Of the early editions, the LAT and NYT run stand-alone front-pagers about last night’s GOP debate, with the latter calling it “barely controlled” and revealing the depth of the “mutual anger” Bush and McCain feel toward each other. Both papers note that many of Bush’s and McCain’s comments were complaints about the other’s use of negative ads. The LAT quotes Keyes calling this discussion “pointless squabbling,” a characterization that earned him applause.

Both the NYT and WP front a Stanford poli-sci professor’s study of just over 4,000 Internet users that finds them to be increasingly socially isolated. The shift apparently includes a rejection not just of other people but also of mass media. Fully one-third of all Netizens have reduced their newspaper reading time. But the papers don’t say if this takes account of time spent reading newspapers online. The coverage points out that this is the second major academic study of Internet participants suggesting that being wired correlates to higher rates of depression and loneliness.
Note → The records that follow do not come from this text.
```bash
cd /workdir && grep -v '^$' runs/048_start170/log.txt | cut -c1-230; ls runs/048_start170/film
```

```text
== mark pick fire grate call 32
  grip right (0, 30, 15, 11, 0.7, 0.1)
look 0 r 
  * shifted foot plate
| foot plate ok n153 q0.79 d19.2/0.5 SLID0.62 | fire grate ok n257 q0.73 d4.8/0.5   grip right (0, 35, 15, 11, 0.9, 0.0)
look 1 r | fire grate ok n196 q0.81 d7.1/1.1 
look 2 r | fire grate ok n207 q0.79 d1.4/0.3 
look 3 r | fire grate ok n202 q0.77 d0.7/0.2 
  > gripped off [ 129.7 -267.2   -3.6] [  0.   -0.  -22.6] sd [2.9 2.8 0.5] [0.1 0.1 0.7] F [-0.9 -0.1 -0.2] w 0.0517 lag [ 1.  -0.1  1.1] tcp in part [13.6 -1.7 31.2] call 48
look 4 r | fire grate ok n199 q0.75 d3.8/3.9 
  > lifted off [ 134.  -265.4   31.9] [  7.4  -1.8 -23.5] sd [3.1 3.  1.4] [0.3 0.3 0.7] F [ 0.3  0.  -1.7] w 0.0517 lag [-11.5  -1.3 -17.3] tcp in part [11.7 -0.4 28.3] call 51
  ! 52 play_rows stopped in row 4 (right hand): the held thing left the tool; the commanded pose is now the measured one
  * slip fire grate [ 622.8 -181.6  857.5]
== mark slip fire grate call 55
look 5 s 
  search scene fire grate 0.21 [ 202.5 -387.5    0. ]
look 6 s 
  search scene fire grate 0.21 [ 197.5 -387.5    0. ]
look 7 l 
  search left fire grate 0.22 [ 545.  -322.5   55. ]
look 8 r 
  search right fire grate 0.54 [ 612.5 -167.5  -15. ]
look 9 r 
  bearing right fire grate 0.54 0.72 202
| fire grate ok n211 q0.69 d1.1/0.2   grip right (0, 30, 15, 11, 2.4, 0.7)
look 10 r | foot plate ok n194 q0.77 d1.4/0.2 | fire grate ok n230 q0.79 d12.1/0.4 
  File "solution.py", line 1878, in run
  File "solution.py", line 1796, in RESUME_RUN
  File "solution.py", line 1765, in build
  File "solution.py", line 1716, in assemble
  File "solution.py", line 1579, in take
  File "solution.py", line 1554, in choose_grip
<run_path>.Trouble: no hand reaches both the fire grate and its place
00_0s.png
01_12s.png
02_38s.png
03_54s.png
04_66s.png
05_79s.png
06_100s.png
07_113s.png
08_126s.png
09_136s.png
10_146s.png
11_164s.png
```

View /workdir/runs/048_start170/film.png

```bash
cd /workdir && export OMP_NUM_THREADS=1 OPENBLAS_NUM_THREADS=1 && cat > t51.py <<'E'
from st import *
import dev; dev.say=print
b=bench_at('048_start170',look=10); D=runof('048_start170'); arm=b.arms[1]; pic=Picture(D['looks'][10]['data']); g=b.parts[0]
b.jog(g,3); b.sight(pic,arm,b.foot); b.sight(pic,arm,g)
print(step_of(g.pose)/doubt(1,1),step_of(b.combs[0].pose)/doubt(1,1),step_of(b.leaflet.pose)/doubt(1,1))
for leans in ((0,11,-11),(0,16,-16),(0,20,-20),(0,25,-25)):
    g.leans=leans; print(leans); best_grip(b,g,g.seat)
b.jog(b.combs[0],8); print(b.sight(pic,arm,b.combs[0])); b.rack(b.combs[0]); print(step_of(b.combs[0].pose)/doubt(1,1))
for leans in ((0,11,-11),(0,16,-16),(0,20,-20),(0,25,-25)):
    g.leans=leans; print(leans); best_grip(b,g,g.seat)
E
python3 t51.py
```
The Wall Street Journal reports that there hasn’t been much overt movement in the Microsoft antitrust settlement talks being held in Chicago. But perhaps there’s a subtle one: The company, while still viewing a government-ordered breakup as a “death sentence,” has signaled that it would accept some “common sense” restrictions on its subsequent conduct. The paper says that the company’s new wave of Washington lobbying may be paying dividends, pointing out that senior Democrats in the House and Senate have recently talked up the mediation process.

The WSJ editorial page approvingly passes along a study purporting to show that the influx of immigrants into the Washington, D.C., area has been, regardless of their race or educational level, very good for both residential and commercial property values. The editorial says this means the government should stop trying to control immigrants for skill levels and just let ‘em in. Surprisingly uplifting for the WSJ editorial gang–glad they found the anti-government angle to let them make it.

The Journal runs a commentary that articulates the principles behind the Oscar selections: Hollywood wants to be thought “serious”; originality is dangerous; liberalism, especially limousine liberalism, is true; box office, while not absolutely determinative, is real helpful. In other words, movies are a lot like newspapers.